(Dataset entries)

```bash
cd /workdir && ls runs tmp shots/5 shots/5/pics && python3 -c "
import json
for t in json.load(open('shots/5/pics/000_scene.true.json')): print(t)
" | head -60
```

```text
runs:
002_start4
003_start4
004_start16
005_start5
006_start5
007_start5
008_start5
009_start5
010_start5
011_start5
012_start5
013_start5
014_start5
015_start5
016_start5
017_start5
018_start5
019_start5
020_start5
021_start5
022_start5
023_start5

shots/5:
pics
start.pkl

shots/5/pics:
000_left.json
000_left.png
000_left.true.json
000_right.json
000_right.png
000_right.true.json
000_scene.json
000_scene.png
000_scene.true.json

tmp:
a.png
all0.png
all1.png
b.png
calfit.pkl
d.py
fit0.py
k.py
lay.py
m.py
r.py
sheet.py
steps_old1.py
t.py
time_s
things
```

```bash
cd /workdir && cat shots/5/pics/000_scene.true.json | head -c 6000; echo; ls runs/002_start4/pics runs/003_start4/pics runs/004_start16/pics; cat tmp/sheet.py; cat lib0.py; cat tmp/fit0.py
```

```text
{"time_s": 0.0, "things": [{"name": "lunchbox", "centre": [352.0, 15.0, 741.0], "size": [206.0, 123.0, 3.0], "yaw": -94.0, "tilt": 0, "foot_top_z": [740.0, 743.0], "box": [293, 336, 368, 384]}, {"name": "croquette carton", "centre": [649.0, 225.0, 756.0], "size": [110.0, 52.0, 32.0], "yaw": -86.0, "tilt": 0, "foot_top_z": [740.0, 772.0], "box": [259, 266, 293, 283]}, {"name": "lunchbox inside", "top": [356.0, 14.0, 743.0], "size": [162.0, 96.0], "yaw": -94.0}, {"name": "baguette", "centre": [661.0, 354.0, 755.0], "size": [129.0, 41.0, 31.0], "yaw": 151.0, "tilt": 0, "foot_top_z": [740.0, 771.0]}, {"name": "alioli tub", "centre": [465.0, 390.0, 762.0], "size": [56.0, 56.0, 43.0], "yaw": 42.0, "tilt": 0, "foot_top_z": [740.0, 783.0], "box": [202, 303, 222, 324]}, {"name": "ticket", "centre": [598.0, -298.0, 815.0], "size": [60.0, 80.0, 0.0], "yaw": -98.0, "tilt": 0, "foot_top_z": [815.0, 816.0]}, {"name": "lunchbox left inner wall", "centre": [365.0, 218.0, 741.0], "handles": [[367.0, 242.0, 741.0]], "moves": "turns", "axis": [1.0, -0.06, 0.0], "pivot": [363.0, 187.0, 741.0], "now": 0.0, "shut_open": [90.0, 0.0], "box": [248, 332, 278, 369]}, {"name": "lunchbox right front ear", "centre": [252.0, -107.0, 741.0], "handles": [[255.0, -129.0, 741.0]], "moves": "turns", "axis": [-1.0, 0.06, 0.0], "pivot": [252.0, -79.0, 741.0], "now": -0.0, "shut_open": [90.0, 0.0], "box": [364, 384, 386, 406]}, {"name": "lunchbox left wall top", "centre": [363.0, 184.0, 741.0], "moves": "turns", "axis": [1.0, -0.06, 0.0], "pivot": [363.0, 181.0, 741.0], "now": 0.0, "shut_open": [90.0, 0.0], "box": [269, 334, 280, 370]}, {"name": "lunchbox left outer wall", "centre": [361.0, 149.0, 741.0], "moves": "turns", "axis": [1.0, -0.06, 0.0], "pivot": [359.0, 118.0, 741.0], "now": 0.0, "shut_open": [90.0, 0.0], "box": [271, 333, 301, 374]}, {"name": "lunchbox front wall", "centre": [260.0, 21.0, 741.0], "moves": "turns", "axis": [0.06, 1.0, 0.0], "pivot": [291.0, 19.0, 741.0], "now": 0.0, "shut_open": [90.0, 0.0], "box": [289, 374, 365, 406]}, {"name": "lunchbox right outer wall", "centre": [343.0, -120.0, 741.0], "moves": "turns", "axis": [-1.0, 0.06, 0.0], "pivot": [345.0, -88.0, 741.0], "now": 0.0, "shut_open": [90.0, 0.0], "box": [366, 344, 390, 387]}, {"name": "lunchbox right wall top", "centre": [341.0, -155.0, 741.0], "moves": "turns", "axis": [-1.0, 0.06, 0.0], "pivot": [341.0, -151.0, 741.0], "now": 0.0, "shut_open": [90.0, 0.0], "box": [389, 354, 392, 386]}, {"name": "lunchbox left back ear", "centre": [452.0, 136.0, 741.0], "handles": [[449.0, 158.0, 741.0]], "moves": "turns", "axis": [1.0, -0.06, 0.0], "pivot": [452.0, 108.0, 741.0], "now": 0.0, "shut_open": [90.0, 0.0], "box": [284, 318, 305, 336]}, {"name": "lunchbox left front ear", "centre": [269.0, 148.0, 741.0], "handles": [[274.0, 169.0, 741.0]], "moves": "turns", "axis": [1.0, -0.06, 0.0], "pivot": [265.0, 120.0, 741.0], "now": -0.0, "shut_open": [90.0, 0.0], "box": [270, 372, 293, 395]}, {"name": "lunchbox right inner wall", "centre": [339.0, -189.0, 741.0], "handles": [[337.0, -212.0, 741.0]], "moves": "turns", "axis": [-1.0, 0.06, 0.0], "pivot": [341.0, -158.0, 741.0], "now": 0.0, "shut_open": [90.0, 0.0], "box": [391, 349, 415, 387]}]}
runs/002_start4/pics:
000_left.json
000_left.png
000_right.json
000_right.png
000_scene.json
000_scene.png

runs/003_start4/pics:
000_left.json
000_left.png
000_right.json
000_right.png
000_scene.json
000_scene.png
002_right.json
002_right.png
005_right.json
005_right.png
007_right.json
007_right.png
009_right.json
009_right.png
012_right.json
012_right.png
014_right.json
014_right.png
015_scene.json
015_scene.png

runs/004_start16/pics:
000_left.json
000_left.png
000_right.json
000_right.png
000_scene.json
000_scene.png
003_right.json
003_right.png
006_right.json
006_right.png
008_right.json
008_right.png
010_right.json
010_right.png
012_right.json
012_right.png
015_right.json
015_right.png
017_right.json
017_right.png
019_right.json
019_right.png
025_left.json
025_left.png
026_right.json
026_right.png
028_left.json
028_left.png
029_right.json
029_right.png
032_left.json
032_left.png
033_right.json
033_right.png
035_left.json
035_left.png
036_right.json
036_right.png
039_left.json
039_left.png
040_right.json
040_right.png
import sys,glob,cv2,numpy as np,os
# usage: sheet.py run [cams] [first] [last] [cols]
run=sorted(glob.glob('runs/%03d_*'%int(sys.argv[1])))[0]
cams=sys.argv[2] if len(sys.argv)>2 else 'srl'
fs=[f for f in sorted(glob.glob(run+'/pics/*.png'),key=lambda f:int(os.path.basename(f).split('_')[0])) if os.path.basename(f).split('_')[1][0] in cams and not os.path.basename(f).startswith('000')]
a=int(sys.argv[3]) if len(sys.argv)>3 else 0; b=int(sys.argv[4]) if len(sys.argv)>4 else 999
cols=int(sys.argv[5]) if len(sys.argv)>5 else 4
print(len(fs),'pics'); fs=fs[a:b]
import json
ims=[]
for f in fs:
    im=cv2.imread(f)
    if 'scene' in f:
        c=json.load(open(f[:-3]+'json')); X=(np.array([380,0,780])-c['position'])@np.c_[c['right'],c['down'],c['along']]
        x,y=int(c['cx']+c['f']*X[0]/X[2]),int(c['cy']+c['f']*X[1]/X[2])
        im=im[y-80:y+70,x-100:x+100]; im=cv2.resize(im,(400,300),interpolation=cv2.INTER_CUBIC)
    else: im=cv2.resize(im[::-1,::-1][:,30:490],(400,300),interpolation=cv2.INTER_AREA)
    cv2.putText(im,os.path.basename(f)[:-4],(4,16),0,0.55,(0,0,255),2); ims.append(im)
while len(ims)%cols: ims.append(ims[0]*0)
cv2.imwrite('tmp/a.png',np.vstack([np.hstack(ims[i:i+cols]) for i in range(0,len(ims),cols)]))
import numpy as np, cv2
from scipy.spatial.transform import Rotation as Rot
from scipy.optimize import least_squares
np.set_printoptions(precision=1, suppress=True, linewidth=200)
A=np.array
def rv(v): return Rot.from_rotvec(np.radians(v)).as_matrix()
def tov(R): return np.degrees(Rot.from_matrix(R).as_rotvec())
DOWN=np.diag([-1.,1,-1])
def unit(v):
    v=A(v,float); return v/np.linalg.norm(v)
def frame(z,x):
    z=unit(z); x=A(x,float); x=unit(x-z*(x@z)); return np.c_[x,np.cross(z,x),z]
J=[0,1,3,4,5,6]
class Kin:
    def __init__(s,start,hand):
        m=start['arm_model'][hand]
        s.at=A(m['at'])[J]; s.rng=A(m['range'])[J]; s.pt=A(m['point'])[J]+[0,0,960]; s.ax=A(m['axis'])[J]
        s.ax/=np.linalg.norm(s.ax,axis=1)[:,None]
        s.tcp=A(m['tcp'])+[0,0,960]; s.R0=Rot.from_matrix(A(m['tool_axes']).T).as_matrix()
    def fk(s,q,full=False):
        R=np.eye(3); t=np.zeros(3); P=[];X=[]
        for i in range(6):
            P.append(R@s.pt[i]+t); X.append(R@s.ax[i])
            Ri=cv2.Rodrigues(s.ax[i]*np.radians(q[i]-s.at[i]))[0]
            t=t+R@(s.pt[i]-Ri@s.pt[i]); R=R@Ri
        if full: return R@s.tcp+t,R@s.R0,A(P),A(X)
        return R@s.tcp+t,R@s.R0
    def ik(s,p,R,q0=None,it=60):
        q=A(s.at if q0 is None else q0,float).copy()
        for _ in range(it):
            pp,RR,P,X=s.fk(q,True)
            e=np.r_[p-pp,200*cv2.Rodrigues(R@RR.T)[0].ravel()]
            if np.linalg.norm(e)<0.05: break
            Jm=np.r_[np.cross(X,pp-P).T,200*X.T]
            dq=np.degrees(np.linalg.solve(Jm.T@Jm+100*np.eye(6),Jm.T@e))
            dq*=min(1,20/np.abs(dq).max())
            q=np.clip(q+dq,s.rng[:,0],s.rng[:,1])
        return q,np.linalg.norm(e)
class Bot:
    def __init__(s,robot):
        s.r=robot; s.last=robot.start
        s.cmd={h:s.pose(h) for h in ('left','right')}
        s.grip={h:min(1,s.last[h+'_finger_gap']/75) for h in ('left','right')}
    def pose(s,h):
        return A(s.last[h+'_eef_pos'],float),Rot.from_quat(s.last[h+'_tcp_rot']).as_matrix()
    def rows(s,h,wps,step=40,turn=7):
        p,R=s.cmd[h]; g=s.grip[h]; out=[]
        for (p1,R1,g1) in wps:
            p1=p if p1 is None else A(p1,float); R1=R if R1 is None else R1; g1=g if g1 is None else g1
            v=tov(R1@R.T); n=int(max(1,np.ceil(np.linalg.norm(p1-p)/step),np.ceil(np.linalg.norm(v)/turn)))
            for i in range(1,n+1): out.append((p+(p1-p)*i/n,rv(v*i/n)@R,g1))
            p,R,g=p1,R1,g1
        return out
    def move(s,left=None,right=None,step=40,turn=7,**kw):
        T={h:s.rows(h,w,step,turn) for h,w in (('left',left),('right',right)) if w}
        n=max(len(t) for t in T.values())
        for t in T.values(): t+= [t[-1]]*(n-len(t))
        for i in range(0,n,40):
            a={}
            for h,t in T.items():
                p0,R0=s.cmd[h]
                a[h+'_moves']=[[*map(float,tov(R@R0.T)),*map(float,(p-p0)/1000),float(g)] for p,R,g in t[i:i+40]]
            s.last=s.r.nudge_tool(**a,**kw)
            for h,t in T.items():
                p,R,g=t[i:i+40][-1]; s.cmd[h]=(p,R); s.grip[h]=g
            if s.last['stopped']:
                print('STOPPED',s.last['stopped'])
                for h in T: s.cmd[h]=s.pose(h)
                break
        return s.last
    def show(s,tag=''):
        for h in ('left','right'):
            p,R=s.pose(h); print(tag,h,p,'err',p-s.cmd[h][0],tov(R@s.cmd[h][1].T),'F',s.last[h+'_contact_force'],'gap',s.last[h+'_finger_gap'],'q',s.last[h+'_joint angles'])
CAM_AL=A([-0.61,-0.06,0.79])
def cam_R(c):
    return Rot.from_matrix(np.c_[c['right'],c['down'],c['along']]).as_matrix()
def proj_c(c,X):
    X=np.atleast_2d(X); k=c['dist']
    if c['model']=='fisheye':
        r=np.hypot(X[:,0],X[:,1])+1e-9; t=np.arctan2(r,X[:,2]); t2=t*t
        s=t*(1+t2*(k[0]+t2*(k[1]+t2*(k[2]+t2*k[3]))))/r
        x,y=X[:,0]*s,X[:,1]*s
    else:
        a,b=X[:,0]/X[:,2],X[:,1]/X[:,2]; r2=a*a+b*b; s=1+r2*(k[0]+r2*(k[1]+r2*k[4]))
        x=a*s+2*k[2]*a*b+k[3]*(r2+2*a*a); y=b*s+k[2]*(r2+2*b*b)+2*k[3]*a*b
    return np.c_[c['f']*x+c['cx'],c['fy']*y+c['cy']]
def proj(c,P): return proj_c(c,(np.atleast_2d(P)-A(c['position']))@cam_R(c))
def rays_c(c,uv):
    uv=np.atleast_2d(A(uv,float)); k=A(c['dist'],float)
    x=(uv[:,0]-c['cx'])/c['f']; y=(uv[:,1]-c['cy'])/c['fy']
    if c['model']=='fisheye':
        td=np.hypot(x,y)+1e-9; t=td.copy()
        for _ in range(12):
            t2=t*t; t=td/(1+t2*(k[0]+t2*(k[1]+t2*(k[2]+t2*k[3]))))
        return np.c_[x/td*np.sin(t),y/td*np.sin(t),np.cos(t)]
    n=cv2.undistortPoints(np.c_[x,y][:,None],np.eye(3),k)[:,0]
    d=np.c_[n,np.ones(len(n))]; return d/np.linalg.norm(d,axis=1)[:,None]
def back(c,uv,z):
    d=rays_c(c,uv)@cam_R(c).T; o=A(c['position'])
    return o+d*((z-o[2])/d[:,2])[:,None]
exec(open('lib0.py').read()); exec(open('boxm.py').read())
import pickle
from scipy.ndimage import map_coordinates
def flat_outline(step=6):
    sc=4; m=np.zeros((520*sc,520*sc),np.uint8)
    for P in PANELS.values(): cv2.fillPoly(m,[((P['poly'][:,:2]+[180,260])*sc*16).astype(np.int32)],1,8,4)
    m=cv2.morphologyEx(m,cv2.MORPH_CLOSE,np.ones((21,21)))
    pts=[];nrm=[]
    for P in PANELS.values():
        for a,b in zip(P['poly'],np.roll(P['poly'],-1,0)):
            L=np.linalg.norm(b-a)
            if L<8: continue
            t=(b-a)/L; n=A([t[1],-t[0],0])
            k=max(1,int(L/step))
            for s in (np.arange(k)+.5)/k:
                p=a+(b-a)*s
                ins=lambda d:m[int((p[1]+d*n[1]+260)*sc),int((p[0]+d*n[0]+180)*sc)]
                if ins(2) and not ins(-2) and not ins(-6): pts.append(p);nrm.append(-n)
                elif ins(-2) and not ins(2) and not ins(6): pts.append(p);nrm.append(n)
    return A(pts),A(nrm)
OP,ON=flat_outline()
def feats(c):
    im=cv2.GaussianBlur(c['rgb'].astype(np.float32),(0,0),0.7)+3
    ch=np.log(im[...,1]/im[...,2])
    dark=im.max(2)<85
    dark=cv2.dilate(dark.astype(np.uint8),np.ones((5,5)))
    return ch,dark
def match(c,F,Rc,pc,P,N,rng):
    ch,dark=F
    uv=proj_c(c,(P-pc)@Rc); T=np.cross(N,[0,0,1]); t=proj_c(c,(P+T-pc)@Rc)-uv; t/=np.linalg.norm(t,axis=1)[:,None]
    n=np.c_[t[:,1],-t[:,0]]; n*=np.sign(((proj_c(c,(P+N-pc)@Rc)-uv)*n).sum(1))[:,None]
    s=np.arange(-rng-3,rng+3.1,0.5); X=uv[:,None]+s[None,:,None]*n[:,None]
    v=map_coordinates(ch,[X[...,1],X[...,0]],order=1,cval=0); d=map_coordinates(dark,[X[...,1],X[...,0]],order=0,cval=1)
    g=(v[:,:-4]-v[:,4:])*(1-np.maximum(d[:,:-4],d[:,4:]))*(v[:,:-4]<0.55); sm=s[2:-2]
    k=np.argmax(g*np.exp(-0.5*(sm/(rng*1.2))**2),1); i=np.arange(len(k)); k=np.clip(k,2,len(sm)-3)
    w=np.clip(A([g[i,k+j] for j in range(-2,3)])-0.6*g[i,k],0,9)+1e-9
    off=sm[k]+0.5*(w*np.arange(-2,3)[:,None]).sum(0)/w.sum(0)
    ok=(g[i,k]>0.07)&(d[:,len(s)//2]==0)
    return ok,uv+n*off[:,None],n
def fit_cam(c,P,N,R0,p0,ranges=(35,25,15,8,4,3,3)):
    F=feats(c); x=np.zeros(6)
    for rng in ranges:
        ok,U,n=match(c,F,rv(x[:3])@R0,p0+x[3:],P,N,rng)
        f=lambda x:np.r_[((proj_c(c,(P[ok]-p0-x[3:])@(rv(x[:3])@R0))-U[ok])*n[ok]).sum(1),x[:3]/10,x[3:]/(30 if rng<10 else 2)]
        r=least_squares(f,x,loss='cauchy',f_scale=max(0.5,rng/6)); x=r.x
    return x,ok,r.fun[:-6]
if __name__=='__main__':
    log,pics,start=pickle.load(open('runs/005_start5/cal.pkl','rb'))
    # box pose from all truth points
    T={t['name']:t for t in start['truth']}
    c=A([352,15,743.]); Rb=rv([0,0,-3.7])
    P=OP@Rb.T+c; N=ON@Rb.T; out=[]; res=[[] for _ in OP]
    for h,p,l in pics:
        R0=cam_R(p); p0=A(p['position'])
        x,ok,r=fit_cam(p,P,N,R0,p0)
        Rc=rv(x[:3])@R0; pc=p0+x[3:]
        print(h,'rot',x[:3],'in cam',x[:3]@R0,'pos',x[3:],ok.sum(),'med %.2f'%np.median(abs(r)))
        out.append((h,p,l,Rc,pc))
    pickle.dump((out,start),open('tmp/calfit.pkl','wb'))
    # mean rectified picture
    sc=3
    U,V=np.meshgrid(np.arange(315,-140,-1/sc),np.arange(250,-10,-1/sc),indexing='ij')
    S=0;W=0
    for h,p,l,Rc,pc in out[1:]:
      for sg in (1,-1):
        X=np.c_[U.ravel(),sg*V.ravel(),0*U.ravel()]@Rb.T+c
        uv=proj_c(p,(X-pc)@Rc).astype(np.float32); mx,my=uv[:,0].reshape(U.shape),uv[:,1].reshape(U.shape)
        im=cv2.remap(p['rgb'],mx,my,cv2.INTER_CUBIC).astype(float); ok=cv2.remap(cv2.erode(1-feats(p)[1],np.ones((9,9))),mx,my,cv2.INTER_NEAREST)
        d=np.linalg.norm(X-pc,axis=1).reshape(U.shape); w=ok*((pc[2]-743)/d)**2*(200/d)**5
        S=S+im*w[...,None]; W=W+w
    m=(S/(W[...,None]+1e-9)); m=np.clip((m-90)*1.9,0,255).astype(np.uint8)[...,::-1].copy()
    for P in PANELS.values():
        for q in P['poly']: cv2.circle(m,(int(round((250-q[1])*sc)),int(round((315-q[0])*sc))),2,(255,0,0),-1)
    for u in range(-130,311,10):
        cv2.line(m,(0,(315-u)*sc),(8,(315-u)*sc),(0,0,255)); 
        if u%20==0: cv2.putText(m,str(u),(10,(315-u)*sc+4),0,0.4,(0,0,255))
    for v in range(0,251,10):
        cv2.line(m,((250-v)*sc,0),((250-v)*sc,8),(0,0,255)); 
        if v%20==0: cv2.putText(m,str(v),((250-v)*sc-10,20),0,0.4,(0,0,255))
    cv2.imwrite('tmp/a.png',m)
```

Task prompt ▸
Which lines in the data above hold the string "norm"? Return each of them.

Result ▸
    v=A(v,float); return v/np.linalg.norm(v)
        s.ax/=np.linalg.norm(s.ax,axis=1)[:,None]
            if np.linalg.norm(e)<0.05: break
        return q,np.linalg.norm(e)
            v=tov(R1@R.T); n=int(max(1,np.ceil(np.linalg.norm(p1-p)/step),np.ceil(np.linalg.norm(v)/turn)))
    d=np.c_[n,np.ones(len(n))]; return d/np.linalg.norm(d,axis=1)[:,None]
            L=np.linalg.norm(b-a)
    uv=proj_c(c,(P-pc)@Rc); T=np.cross(N,[0,0,1]); t=proj_c(c,(P+T-pc)@Rc)-uv; t/=np.linalg.norm(t,axis=1)[:,None]
        d=np.linalg.norm(X-pc,axis=1).reshape(U.shape); w=ok*((pc[2]-743)/d)**2*(200/d)**5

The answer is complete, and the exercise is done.